The new Regime, called The Republic of Gilead, although not Christian in any way civilized people would recognize, leans heavily on cherry-picked passages from scripture, especially the Old Testament, most especially Genesis 30: 1-3, passages in which Jacob, after his wife Rachel proved barren, “took” her handmaid Bilhah, to bear children. These and other passages are used to establish a fanatical pseudo-theocracy and, especially central to this novel, the obliteration of all women’s rights.
Women are forbidden to own property, vote, or learn to read and write, even to keep their own names. All women, and all men for that matter, are assigned to a caste, with a very few at the top enjoying privileges, the rest in various states of servitude, slavery or incarceration.
Each stratum has its assigned chores and uniform; Handmaids wear red cloaks and white cowls: Hester Prynne as a nun, all in scarlet.
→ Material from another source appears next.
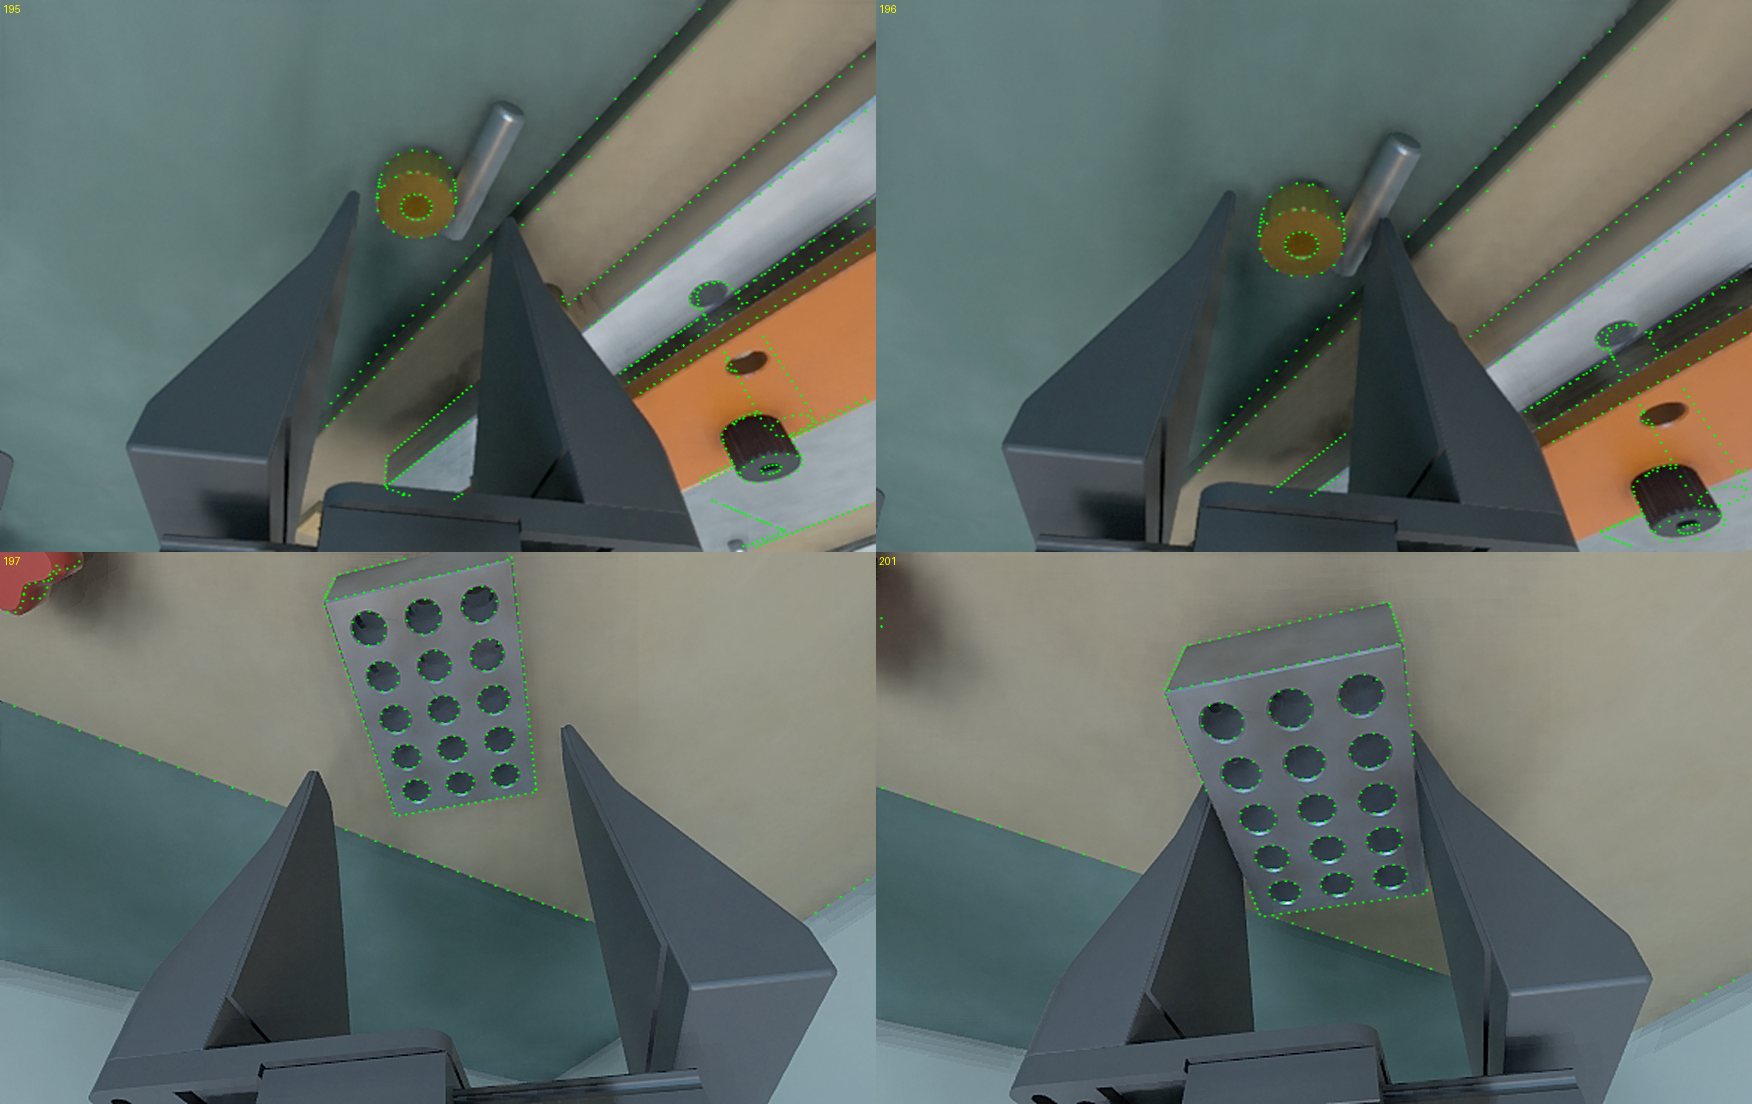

Women who have been proven fertile by having had children, or are potentially fertile, are the Handmaids. Each is assigned to a Commander, to be used by that Commander for purposes of reproduction only. They are property, called by the names of their Commanders. June, the heroine of “The Handmaid’s Tale,” belongs to a Commander named Fred Waterford and thus is called Offred. Selfhood for women is to be obliterated.
The Commanders’ Wives are in on this but, needless to say, don’t like it one bit.
Success is a healthy baby; the others are “shredders.” Failure is blamed on the Handmaid, since by law men are not sterile.
A particularly striking element in this novel is the question of blame.
It has been decreed that men are not to blame for anything. Any system of fantastic repression and cruelty—chattel slavery, or the Holocaust death camps, for example—calls for fantastic rationalization, which in the case of Gilead goes roughly as follows: in the recent past, women had a lot of freedom. Women could work at jobs, maintain their own households, live lesbian lives if they chose, dress conservatively or provocatively if they chose. There was in this period a good deal of sexual harassment, sexual assault, abuse, beatings and rape.
Who were the guilty parties in this culture of harassment and abuse? Not the men who perpetrated the crimes, but the women themselves. Gilead has perfected the assigning of blame, asserting that those we would normally have seen as victims were actually to blame.
Now, however, women, for their own good, are cloistered, behave with perfect humility and dress with extreme modesty. Now women are “safe” from the attacks which had been, in the past, their fault anyway.
Women should be grateful but in “The Handmaid’s Tale,” few seem to be.
Given a choice, one sees, the women would rather return to the freedoms and risks of the recent past rather than the repression and physical safety of the novel’s present.
Psychological safety is another story entirely. The Handmaids and everyone else in Gilead live in a state of tense anxiety.
Life is so bleak, in fact, that great pains are taken to prevent Handmaids from committing suicide: knives are forbidden; there are no glass mirrors; windows are shatterproof, chandeliers or anyplace else one might tie a rope, removed.
In this novel, Atwood has created a society which is part Salem, Massachusetts in 1692, part ante-bellum South, part fundamentalist Islam.
Around the country, pockets of armed rebellion against the Regime still exist; Florida seems to be holding out.
There is also a secret Resistance Movement, called Mayday, but penalties are harsh, usually death, and the secret police, the Guardians, have spies everywhere. No one trusts anyone. Paranoia is a survival mechanism. (In interviews Atwood has mentioned Romania under Ceaucescu as one of her models.)
The boldest try to escape to Canada and there is an underground “femaleroad,” organized mainly by Quakers.
The future setting of this 1985 novel is actually right about now, the early twenty-first century, and although things are not this bad, the reader still comes away with the uneasy feeling that, at least in parts, it could happen here.
Don Noble is host of the Alabama Public Television literary interview show “Bookmark with Don Noble.” His most recent book is Belles’ Letters 2, a collection of short fiction by Alabama women.